The Court held that the finding of liability by the Estonian courts was
a justified and proportionate restriction on the portal’s right to
freedom of expression, in particular, because:
- the comments were highly offensive;
- the portal failed to prevent them from becoming public, profited from
their existence, allowed their authors to remain anonymous; and,
- the fine imposed by the Estonian courts was not excessive.
Even though the portal had argued that the EU Directive on Electronic
Commerce, as transposed into the Estonian law, had made the case exempt
from liability, the Court found that it was for national courts to
resolve issues of interpretation of domestic law, and therefore did not
address the issue under EU law.
The decision was heavily debated by the freedom of speech advocates that
criticized the ruling for failing "to understand the role of Internet
intermediaries as the gateway to the exercise of free expression."

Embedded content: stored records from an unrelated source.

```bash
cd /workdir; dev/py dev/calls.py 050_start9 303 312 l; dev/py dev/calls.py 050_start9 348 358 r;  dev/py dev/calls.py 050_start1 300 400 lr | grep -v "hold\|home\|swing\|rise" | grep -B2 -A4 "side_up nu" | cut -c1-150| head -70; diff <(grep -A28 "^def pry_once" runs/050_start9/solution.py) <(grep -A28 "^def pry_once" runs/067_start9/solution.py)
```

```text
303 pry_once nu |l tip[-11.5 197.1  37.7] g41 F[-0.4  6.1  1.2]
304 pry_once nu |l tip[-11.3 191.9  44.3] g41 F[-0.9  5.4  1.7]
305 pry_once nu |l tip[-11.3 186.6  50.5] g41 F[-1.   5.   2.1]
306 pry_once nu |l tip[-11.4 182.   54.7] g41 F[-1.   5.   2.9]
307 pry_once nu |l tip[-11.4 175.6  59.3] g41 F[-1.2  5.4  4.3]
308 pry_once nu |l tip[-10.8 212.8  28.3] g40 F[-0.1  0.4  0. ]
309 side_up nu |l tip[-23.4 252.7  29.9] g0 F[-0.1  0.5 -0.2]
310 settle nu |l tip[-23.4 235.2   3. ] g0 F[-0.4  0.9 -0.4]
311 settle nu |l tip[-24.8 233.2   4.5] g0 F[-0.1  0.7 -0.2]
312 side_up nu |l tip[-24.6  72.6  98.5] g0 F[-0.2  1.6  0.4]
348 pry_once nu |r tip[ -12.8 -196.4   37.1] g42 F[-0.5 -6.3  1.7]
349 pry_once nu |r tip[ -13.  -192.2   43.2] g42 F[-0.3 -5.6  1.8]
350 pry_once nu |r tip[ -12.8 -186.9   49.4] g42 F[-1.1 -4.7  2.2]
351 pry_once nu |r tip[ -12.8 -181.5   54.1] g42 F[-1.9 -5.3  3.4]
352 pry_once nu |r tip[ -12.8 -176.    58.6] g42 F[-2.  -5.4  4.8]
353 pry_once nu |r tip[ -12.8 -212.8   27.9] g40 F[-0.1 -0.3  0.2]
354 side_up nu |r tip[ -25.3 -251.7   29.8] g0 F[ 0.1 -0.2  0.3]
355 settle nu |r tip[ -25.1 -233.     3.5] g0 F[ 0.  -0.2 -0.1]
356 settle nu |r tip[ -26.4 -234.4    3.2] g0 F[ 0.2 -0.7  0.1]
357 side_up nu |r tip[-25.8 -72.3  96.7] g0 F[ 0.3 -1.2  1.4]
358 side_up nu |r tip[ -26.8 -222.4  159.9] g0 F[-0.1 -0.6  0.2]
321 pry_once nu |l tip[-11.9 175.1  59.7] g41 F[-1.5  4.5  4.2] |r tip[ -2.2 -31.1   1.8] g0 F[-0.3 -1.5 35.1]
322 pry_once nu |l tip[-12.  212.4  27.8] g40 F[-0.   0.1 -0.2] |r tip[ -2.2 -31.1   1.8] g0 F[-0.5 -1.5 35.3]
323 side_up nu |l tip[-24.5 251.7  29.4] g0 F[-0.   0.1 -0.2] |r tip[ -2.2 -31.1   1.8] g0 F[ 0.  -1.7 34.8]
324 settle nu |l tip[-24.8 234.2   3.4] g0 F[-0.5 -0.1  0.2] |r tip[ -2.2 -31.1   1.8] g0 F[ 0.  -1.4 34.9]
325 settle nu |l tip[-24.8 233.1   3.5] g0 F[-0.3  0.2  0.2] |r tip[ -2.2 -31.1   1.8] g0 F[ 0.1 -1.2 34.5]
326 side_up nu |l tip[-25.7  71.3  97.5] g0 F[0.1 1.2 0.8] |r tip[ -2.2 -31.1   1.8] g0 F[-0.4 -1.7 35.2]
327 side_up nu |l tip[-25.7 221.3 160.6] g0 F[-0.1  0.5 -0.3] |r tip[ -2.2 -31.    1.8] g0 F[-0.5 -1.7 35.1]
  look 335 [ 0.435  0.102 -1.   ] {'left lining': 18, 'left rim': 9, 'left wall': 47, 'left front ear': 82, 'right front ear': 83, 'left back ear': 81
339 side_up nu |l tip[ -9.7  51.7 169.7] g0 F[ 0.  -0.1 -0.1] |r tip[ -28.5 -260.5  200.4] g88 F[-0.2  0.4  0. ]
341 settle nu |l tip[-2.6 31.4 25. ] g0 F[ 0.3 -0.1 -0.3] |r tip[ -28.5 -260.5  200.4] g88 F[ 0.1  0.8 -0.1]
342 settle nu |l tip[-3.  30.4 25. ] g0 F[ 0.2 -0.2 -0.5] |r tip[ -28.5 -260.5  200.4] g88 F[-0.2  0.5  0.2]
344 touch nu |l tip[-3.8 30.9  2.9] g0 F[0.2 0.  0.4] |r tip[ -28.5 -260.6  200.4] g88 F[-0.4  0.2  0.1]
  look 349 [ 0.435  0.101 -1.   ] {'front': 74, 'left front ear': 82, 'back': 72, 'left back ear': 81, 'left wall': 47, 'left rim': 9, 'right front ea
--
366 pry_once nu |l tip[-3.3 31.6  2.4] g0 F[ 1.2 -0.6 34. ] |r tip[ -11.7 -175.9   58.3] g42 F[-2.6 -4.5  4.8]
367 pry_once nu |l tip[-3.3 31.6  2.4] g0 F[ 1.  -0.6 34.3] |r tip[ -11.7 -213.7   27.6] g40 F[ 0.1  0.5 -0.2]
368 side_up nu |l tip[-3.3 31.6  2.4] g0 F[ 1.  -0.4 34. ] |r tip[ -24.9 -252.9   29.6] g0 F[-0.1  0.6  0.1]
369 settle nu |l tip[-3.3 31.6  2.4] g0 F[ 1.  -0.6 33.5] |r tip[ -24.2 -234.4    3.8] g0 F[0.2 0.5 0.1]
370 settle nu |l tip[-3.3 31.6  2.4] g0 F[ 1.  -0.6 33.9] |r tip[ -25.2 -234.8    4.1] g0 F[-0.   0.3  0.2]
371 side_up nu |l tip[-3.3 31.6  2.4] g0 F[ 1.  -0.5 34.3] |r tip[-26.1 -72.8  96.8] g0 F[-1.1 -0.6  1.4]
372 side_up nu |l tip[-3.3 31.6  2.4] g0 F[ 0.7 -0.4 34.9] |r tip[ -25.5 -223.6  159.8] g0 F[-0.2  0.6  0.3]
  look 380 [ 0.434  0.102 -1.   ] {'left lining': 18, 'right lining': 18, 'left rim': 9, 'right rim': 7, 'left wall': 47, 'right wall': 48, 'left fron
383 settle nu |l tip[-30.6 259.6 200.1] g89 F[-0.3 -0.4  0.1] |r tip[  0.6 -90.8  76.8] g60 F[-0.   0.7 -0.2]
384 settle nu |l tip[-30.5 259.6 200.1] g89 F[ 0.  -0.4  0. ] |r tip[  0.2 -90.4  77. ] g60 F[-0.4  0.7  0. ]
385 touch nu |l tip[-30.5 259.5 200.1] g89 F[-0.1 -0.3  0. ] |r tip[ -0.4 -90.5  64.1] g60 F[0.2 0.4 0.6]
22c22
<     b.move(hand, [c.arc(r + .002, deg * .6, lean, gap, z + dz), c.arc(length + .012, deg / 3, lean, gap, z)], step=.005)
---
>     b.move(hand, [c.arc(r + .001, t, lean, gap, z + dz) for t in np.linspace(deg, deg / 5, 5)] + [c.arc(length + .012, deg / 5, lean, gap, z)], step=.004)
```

EDRi-member Article 19 pointed out that the decision is "a deeply
concerning precedent for freedom of expression in several respects. It
also displays a worrying lack of understanding of the issues surrounding
intermediary liability and the way in which the Internet works."
The Court has thus failed to appreciate the purpose of the EU E-Commerce
Directive provisions concerning hosting liability and has considered
that the news portal should have prevented defamatory and other clearly
unlawful comments from being made public. But that is actually
contradictory to article 15 of the Directive which prohibits Member
States from imposing monitoring obligations on information society
services, including actively seeking “facts or circumstances indicating
illegal activity.”
At the same time, the Court ignored the relevant international standards
developed by the UN Special Rapporteur on Freedom of Expression in this
area in his thematic report on the Internet where he clearly recommended
that “censorship measures should never be delegated to private entities,
and that no one should be held liable for content on the Internet of
which they are not the author.”
The decision of the Court Chamber is not final though.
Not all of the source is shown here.